Title page for ETD etd-1112103-133929


Type of Document Dissertation
Author Sealey, Lorinda J.
Author's Email Address lseale1@lsu.edu
URN etd-1112103-133929
Title Cultural Competence of Faculty of Baccalaureate Nursing Programs
Degree Doctor of Philosophy (Ph.D.)
Department Vocational Education
Advisory Committee
Advisor Name Title
Geraldine Holmes Committee Chair
Earl Johnson Committee Member
Eugene Kennedy Committee Member
Michael Burnett Committee Member
Michael Keenan Dean's Representative
Keywords
  • faculty preparedness
  • cultural diversity
  • teaching nursing
  • teaching cultural competence
Date of Defense 2003-10-29
Availability unrestricted
Abstract
The purpose of this study was to examine the level of cultural competence among faculty teaching in baccalaureate nursing programs in Louisiana and to identify associated factors.
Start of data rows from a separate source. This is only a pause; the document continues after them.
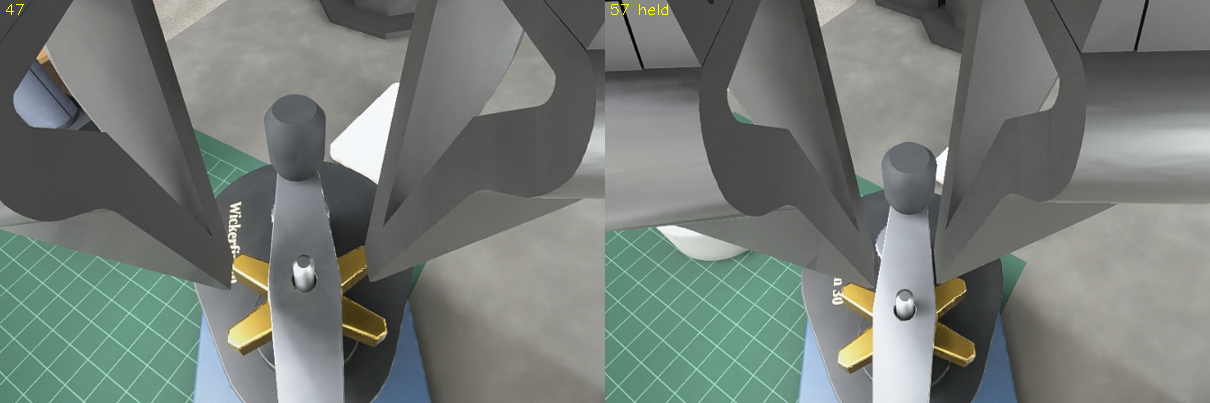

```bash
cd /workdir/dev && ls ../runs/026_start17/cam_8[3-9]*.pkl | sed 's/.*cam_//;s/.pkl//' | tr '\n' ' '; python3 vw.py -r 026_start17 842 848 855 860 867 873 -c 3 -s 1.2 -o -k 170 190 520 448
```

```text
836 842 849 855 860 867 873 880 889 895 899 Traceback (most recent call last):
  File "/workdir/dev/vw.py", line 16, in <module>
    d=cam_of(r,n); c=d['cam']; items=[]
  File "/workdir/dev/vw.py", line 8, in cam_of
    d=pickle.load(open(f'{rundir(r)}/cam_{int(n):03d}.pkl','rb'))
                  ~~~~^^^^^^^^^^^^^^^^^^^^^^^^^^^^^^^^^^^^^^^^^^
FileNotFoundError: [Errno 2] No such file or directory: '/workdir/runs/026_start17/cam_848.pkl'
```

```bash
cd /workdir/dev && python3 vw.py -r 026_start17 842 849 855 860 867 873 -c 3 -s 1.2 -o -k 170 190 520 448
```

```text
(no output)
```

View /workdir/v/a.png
A survey was mailed to all 313 faculty members identified as actively involved in teaching in any baccalaureate nursing program in Louisiana and 163 valid responses were obtained.

The Cultural Diversity Questionnaire for Nurse Educators, a researcher designed instrument intended to measure cultural competence, was the instrument used. It included Likert-type items organized into five subscales representing the components of cultural competence according to Campinha- Bacote’s model of cultural competence (i.e., cultural awareness, cultural knowledge, cultural skills, cultural encounters and cultural desire), and a sixth subscale on the teaching of trancultural nursing concepts. An index was developed for the respondents overall cultural competence, and each cultural competence subscale as well as for the transcultural teaching behaviors subscale. The categories used to interpret the responses were five, ranging from least favorable (i.e., <1.5 = strongly disagree) to most favorable (> 4.5 = strongly agree).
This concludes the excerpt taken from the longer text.